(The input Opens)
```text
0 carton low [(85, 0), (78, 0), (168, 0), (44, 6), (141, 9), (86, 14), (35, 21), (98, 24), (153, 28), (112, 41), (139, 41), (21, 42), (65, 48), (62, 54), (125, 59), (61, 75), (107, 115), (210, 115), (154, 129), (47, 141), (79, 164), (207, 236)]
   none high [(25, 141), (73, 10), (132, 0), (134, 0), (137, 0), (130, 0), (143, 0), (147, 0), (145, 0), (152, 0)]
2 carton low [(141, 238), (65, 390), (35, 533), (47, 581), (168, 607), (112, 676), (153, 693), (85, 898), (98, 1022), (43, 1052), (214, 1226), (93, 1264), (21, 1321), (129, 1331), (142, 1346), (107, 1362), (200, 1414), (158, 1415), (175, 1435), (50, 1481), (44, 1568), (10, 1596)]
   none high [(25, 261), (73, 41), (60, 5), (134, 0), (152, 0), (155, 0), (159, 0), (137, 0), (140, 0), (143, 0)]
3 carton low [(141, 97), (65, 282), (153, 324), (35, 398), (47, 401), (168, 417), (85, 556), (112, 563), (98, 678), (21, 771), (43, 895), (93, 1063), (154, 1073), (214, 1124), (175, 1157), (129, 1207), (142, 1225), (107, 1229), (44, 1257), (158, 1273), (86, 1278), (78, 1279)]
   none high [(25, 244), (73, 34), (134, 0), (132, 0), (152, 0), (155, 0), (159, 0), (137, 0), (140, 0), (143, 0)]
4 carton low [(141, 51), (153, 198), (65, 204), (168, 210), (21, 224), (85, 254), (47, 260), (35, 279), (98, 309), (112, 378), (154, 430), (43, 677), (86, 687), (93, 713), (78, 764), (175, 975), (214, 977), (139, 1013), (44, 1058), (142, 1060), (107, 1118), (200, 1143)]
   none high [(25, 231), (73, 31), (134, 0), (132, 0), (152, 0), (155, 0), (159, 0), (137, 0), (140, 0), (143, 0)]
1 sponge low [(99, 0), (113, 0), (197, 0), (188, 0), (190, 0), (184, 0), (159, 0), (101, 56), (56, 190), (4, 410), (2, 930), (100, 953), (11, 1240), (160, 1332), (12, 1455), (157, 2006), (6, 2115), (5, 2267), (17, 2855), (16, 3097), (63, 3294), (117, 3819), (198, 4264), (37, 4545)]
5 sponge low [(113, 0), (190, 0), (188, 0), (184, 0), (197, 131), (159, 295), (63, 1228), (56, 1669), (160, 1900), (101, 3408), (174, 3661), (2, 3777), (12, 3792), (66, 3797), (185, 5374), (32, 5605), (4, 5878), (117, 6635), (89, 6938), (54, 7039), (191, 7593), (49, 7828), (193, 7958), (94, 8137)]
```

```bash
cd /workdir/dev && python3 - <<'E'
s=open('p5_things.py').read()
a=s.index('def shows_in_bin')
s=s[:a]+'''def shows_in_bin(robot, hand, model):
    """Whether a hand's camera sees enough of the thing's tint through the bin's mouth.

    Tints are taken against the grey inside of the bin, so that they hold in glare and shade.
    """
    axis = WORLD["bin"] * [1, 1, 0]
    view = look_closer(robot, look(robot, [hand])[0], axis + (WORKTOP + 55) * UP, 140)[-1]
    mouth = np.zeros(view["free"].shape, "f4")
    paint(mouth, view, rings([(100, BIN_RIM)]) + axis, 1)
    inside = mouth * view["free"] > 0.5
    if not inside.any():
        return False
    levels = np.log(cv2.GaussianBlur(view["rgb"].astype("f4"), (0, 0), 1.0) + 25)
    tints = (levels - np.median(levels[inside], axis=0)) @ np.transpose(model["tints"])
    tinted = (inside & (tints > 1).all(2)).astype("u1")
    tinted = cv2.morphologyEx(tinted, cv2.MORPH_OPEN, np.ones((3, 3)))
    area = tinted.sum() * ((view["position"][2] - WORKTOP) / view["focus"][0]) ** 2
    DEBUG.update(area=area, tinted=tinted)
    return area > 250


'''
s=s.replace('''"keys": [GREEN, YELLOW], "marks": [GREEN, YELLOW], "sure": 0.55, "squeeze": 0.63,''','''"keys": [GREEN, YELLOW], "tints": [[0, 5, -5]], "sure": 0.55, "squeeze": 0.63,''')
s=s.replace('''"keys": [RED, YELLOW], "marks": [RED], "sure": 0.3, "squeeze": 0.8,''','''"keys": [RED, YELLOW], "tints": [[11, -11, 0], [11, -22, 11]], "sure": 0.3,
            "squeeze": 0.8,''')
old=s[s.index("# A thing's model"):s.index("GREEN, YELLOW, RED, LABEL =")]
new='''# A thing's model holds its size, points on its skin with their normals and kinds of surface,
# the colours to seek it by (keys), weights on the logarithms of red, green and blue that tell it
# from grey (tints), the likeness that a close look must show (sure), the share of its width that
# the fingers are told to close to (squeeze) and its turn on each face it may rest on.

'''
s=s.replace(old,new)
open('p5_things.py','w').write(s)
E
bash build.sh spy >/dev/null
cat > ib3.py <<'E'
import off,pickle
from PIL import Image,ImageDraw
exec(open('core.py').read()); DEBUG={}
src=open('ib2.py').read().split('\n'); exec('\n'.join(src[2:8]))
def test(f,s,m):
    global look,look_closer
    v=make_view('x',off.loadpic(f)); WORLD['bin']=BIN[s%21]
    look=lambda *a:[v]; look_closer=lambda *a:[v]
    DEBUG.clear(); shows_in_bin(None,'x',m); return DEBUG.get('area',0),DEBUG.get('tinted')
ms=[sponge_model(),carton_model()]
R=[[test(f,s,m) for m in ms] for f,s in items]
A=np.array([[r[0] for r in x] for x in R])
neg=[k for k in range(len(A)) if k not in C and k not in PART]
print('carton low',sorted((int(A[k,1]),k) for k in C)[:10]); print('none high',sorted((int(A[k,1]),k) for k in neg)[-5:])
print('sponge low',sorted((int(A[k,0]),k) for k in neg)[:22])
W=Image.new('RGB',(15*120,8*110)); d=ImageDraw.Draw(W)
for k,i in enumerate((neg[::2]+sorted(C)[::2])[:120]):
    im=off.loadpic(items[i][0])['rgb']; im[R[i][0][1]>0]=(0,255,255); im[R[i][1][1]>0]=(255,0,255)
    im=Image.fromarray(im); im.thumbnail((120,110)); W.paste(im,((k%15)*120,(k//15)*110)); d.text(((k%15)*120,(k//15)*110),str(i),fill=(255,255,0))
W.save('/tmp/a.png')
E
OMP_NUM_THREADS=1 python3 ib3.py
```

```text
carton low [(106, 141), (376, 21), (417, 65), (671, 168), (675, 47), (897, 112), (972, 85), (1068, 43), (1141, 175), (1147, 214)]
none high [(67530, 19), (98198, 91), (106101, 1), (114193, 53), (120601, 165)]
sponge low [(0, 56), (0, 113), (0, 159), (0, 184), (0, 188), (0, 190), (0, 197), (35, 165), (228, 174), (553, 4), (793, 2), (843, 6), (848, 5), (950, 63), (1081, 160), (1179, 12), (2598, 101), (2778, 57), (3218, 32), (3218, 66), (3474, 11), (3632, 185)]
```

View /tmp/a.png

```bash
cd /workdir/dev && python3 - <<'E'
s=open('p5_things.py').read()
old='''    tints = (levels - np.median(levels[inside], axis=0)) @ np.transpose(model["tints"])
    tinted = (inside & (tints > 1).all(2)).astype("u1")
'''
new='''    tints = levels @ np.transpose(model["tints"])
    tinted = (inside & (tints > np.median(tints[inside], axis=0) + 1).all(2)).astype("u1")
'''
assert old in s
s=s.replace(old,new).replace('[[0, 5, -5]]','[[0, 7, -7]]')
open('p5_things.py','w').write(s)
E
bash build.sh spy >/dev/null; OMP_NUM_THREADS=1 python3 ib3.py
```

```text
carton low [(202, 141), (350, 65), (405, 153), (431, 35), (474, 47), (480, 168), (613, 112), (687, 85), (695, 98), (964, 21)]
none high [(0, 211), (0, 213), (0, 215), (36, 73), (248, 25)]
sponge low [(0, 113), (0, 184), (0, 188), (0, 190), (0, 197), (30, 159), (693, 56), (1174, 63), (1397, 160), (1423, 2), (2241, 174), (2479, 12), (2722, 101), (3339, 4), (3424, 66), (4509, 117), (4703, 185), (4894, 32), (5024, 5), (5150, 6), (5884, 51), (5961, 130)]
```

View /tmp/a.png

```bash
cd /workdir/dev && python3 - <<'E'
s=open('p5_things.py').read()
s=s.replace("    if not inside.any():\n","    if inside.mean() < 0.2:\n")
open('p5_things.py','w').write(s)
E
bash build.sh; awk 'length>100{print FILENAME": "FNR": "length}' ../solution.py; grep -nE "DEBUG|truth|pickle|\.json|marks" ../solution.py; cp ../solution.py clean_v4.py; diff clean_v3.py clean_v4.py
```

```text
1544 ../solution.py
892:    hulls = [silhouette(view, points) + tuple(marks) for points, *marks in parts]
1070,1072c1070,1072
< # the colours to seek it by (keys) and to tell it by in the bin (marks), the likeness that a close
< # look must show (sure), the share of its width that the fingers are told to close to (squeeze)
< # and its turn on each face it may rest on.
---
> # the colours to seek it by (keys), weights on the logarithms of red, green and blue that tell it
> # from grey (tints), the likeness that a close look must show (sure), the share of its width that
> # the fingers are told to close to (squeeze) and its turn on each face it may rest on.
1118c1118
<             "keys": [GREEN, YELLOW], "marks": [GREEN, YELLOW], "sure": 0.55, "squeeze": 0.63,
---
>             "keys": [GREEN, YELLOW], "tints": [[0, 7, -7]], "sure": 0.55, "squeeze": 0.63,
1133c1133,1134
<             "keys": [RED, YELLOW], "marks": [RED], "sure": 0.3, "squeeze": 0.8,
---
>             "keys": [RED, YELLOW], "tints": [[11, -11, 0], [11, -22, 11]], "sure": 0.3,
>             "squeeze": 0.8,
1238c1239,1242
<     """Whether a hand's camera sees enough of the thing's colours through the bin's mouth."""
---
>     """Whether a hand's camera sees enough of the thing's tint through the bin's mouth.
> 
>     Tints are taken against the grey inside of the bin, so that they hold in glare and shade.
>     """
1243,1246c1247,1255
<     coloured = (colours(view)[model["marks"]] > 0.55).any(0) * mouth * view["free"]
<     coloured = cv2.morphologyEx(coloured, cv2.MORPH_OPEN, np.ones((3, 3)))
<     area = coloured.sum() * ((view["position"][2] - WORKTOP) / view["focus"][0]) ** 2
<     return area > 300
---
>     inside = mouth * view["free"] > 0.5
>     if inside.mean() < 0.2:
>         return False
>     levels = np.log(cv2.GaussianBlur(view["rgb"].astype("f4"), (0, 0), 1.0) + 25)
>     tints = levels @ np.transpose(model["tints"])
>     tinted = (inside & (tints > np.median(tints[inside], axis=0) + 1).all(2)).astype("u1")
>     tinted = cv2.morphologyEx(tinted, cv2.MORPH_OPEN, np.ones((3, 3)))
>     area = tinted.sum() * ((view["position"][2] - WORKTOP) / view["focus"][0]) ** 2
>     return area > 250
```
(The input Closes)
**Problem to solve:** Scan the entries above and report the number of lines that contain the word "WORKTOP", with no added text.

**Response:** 4